If melancholy is affiliated with beauty and the fading of beauty, it is also marked by thoughtfulness. The fulfillment of life might exist in examining the minds-eye, but the soul also needs outwardness. As late as March 1819, Keats wrote to his brother that he was contemplating a trip to Edinburgh to finish his physician's training, but he was afraid "I would not take kindly to it." The poet's profession was uncomfortable on his shoulders.
Keats wrote in his poem "Sleep and Poetry": "May I overwhelm myself in Poesie.." and he ends his last written sonnet with the line: "And so live ever-or else swoon to death." Keats died less than two years after he wrote "Ode to Melancholy," as of the November before his death, he was unable to write and barely communicate. His death was hardly a swoon; it was grisly, as he knew it would be because he saw his mother and brother die from the same illness.

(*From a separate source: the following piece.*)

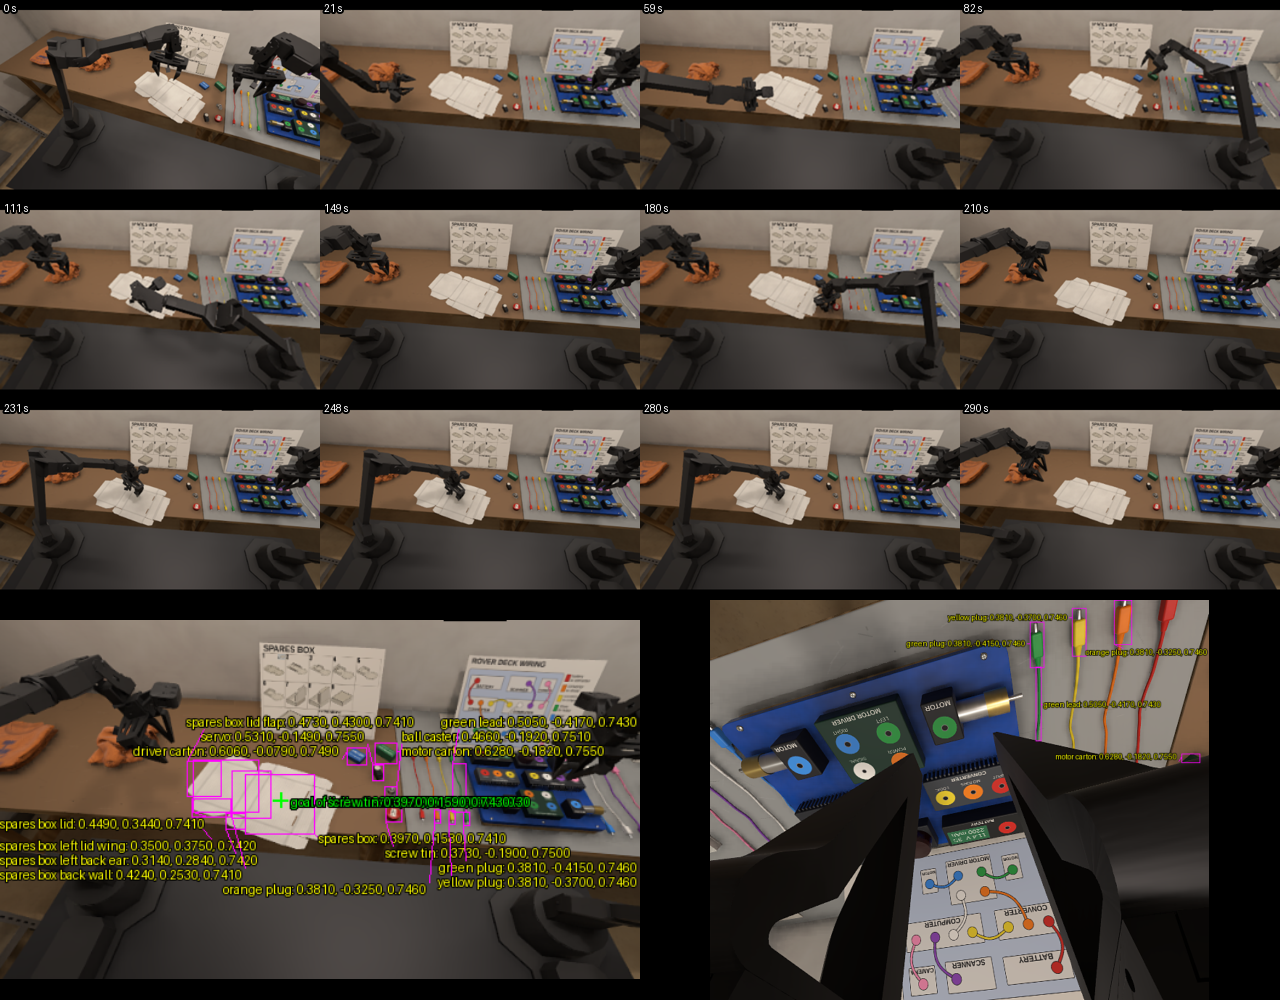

The great function of poetry is to give us back the situations of our dreams, noted French philosopher Gaston Bachelard, who wrote beautifully about our localization of abstract concepts. When I read "Ode to Melancholy," I think of a poet who knew he would die, knew how he would die, and yet desired to live beyond death, beyond life, in a dream perhaps.
We all have unknowable mortality and seek to extend beyond our embodied self. What Mary Oliver called "staying in the stream" and Toni Morrison called the necessity of life, what Rollo May noted was immortality of creating. It is a blessed thing, stepping out from the weeping cloud of melancholy into a consummate oneness with something more significant.